Residential Upgrades 2

Which Residential Upgrades Qualify for a Tax Credit

The Federal Government presented two lines of credits for those who had upgraded their homes to improve energy efficiency or use renewable energy: the Residential Energy Efficiency Property Credit and the Nonbusiness Energy Property Credit. They can be claimed by completing the Form 5695 with all tax returns.

Residential  Renewable Energy

Residential Renewable Energy Tax Credit might involve solar, wind, geothermal and fuel technology equipment such as;

  • Solar panels or photovoltaics;
  • Solar-powered water heaters;
  • Wind turbines (up to 100 kilowatts);
  • Geothermal heat pumps;
  • Fuel cells that rely on a renewable resource (at least 0.5 kilowatts of power).

Residential Energy Details

It is important to highlight that the U.S. Department of Energy stated that the Residential Energy Efficiency Property Credit for solar, wind and geothermal equipment could be claimed for a principal residence and a second home. However, in the case of fuel-cell, equipment can be only installed in the main home.

Moreover, there is no limit on the amount of credit in connection to solar, wind and geothermal equipment; this credit involves a 30% of the cost of the installation included.

Nevertheless, the maximum tax credit for fuel cells would be 500 for half-kilowatt of power or $1000 for a kilowatt.

  • Residential Energy Efficiency Property Credit for Solar, Wind and Geothermal Equipment.
  • For principal residence and second home.
  • 30% of costs with the installation.

Nonbusiness Energy Property

Nonbusiness Energy Property Credit equipment and material need to fulfill technical efficiency standards set stated by the Department of Energy. It would be necessary for the manufacturer to tell if the item is appropriate and if it fills the standard.  

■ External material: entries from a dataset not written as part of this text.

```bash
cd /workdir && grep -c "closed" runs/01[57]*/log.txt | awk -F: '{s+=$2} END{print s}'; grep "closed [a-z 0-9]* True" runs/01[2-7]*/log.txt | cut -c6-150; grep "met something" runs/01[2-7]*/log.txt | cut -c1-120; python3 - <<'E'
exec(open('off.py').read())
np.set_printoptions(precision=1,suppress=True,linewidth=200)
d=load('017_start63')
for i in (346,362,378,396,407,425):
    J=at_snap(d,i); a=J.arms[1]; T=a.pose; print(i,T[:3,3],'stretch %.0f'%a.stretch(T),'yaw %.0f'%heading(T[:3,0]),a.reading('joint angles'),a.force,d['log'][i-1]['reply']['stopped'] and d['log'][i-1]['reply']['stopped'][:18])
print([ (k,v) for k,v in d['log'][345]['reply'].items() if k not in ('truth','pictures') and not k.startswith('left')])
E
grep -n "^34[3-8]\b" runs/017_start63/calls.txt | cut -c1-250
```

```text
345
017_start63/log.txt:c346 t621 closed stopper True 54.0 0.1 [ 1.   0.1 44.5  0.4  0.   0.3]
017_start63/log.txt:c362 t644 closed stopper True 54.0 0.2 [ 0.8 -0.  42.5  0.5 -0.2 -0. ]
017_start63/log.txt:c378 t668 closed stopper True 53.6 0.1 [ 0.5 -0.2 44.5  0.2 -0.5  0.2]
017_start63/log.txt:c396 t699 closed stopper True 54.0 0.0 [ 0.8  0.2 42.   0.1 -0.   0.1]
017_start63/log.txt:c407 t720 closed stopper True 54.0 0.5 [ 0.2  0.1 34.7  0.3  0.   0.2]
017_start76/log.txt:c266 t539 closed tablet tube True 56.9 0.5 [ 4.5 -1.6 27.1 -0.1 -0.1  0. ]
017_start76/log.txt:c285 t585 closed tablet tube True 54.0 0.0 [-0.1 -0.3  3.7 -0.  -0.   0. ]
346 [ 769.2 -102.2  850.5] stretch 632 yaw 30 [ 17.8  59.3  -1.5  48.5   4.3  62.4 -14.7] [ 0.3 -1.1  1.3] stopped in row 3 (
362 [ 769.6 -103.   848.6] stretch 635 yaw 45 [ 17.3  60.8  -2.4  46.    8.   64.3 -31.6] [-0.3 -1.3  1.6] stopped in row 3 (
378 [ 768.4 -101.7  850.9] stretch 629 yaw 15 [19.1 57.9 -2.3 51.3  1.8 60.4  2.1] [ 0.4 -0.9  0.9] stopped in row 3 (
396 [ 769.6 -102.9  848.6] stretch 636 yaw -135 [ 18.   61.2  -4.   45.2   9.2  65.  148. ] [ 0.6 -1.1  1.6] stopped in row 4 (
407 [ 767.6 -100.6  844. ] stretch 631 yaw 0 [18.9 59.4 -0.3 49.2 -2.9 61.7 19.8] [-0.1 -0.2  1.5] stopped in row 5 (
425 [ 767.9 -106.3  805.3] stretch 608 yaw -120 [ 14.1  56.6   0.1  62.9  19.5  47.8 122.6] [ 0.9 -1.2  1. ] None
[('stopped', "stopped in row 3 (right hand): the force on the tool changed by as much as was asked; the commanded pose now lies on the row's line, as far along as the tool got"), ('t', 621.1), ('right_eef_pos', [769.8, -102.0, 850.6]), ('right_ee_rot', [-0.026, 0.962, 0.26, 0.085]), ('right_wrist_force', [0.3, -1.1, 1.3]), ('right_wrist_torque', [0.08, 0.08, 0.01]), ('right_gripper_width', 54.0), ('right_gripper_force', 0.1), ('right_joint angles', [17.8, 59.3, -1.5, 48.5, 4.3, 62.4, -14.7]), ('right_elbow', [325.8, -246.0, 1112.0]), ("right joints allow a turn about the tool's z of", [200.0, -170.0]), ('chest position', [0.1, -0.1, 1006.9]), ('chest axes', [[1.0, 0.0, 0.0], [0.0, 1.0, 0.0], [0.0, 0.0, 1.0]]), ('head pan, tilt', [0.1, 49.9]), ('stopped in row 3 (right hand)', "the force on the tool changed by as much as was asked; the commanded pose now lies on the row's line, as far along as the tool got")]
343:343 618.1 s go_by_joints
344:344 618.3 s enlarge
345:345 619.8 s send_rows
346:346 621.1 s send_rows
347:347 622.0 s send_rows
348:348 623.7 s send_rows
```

Two kinds of upgrades can be spotted within this line of credit:

  • The first credit is “qualified energy efficiency improvements,” it might include:
  • Home insulation
  • Exterior doors
  • Exterior windows and skylights
  • Certain roofing materials
  • The second one is “residential energy property costs,” and it might include:
  • Electric heat pumps
  • Electric heat pump water heaters
  • Central air conditioning systems
  • Natural gas, propane or oil water heaters
  • Stoves that use biomass fuel
  • Natural gas, propane or oil furnaces
  • Natural gas, propane or oil hot water boilers
  • Advanced circulating fans for natural gas, propane or oil furnaces.

Nonbusiness Energy Details

A tax credit might be claimed for 10% of the qualified energy efficiency improvements costs and 100% of residential energy property costs.

But some relevant limits should be implemented:

  • A maximum of $500 for all years combined,
  • a maximum of $200 can be for windows.
  • A maximum tax credit for a furnace circulating fan is $50.
  • A maximum credit for a furnace or boiler is $150.
  • A maximum credit for any other single residential energy property cost is $300.

It seems that there are plenty of possibilities for residential and nonbusiness energy users to get the credit and be able to add the equipment and material to the tax deductions. Have a look at your residence equipment and be ready to implement new changes in order to save energy and get the credit to reduce its costs.